I was trying to solve a differential equation with the Laplace transform.
The following equation: xy''+(2x+3)y'+(x+3)y=3e^-x, y(0)=0.
L[xy'']= -d/dp(p^2Y-py(0)) L[3e^-x]=3/s+1 This is what I have solved.
The issue I am having is finding L[(2x+3)y'] and L[(x+3)y]
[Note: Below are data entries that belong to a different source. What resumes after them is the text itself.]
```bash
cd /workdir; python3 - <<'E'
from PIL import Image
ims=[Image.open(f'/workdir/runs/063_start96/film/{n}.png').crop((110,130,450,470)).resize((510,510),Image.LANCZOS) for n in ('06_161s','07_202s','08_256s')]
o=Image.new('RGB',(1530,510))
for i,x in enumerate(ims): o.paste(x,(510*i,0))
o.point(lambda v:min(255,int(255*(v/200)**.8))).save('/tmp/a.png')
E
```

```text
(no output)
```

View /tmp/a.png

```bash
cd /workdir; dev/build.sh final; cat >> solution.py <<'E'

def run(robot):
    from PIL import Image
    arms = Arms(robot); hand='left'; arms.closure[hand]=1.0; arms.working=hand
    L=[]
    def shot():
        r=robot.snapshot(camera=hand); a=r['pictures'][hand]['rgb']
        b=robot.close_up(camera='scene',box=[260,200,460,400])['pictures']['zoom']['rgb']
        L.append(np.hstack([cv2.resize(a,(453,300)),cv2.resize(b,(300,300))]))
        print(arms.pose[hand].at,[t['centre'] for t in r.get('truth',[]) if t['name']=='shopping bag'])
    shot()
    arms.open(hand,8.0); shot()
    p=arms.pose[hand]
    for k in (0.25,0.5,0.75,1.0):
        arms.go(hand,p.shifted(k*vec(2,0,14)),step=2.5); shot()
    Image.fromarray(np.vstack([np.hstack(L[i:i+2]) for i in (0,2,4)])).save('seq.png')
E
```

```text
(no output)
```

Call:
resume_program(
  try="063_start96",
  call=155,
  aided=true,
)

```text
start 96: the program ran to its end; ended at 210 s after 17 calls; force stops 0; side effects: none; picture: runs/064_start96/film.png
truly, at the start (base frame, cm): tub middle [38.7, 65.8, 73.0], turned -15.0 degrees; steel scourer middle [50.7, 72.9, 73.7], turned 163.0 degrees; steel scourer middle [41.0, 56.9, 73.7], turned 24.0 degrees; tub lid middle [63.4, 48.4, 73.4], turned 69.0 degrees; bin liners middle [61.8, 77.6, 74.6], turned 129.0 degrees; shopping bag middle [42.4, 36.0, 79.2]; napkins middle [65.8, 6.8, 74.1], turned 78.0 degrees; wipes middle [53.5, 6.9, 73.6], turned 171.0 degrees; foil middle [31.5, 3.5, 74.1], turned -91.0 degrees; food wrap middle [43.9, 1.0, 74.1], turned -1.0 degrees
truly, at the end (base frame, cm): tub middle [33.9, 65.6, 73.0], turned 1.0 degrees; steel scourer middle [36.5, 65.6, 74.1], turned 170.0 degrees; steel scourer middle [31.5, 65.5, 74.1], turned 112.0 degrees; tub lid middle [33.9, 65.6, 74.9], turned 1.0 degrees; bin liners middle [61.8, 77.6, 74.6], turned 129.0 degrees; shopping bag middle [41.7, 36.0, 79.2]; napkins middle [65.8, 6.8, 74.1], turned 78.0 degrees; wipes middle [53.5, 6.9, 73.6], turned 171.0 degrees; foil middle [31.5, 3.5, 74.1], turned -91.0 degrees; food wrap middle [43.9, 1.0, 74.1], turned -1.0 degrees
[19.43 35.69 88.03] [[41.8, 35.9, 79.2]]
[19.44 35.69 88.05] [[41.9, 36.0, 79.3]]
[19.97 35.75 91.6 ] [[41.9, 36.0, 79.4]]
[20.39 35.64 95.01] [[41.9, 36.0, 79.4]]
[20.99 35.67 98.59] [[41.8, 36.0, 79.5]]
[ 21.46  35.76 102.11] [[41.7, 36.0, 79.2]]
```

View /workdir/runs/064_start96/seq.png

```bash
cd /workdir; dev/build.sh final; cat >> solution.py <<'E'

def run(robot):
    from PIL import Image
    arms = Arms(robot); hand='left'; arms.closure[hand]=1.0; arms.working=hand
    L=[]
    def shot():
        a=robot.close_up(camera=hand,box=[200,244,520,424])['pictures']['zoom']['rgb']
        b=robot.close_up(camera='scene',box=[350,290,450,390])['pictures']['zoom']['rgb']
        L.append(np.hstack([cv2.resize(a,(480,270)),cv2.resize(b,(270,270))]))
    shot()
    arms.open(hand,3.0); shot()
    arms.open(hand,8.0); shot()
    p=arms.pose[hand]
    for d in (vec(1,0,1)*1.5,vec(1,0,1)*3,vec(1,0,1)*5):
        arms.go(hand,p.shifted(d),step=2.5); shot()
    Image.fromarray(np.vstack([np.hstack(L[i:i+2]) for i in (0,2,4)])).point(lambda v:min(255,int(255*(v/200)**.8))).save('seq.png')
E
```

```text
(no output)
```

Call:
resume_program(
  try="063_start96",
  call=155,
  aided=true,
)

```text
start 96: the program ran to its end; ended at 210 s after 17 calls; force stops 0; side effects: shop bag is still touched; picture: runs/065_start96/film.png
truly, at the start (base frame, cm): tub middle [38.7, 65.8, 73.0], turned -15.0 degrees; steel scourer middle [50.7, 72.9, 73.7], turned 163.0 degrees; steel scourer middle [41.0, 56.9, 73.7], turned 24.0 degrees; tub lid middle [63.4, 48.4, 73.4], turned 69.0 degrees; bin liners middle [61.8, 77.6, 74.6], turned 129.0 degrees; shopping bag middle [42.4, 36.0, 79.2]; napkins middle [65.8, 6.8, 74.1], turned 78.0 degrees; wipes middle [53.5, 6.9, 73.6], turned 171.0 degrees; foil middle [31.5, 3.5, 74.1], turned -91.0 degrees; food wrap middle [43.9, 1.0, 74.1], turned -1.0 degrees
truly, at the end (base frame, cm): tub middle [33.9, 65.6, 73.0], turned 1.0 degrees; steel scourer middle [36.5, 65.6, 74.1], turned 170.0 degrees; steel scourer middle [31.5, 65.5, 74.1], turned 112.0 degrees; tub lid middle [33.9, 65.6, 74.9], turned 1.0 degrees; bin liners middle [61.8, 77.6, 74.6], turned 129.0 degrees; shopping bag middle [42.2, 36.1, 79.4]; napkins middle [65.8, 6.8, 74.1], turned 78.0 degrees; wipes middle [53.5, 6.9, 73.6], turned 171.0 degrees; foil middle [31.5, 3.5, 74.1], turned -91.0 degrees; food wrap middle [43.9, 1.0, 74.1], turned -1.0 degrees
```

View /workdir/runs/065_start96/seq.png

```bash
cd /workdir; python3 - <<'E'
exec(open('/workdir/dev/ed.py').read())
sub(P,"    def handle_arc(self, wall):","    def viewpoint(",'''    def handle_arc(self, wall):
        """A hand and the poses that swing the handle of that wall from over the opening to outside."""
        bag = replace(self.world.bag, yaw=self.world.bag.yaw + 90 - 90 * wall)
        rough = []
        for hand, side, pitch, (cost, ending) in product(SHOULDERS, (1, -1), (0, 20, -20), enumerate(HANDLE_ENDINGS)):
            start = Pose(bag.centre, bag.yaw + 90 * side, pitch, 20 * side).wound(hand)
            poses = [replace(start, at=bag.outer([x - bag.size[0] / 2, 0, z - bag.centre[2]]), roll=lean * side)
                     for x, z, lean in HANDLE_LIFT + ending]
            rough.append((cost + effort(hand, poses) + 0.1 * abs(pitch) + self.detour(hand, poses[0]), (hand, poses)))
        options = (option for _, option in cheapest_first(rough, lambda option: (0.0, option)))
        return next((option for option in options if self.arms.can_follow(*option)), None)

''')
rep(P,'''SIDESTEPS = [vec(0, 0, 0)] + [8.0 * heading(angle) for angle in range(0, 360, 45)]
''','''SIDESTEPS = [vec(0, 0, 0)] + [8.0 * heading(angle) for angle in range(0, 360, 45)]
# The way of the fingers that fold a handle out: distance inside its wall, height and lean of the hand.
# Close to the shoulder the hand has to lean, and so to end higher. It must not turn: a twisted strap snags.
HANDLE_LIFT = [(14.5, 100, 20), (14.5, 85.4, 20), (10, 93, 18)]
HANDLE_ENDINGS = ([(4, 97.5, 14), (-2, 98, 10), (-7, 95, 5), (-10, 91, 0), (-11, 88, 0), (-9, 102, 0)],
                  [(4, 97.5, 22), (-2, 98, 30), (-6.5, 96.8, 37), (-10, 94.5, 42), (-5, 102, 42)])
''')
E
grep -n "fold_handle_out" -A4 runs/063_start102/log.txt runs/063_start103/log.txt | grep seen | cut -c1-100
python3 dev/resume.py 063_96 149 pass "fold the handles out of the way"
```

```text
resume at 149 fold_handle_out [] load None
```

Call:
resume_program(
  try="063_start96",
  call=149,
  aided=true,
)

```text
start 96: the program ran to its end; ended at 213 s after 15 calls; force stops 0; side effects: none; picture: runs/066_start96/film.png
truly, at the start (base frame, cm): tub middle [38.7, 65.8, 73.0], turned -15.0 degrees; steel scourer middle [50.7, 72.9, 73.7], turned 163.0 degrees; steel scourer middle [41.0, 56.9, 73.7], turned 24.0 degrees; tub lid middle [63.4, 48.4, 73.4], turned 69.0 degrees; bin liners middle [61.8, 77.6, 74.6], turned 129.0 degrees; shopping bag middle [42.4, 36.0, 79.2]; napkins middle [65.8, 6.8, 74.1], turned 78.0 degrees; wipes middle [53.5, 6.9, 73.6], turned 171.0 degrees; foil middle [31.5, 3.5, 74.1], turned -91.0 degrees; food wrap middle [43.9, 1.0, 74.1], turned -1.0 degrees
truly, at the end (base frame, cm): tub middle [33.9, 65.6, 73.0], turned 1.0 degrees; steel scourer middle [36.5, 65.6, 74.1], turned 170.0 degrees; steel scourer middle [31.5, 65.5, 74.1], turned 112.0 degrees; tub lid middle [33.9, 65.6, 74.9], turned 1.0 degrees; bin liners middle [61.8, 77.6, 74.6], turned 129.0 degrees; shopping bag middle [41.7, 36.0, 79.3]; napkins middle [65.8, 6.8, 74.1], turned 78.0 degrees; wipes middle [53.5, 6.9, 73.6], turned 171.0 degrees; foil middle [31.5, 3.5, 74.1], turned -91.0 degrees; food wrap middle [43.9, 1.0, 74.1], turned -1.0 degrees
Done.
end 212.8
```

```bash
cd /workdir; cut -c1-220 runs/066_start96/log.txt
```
For this question, you will need the following properties:
Using these, and a basic transformations you can get:
$L[xy''] = (-1)^1 L'[y''] = \frac{-d}{dp}(p^2L[y]) = (-1)(2pY + p^2Y')$
$L[xy'] = -(Y+pY')$
$L[xy] = -Y'$
$L[y'] = pL[y] = pY$
$L[e^{-ax}] = \frac{1}{p+a}$
Breaking up the equation as $xy'' + 2xy' + 3y' - xy + 3y = 3e^{-x}$, we get the following equation after taking Laplace transformation on both sides:
$Y'(-p^2-2p-1) +(p+1)Y = 3/(p+1)$
This is a typical example of how Laplace transformation helps in reducing a second order ODE to first order. Solve it with the integrating factor $e^{\mathop{\int {\frac{-1}{p+1} dp}}} $ to get
$Y = L[y] = \frac{6}{(p+1)^2}$ $\implies y = L^{-1}[\frac{6}{(p+1)^2}]$
Now you need the shift rule for inverse Laplace transform:
$L^{-1}[F(p+a)] = e^{-ax}L^{-1}[F(p)]$, and
$L^{-1}[\frac{1}{p^{n+1}}] = \frac{x^{n}}{n!}$
$\implies y = e^{-x}L^{-1}[\frac{6}{(p)^2}] = xe^{-x}$
Do tell if I have made any calc errors.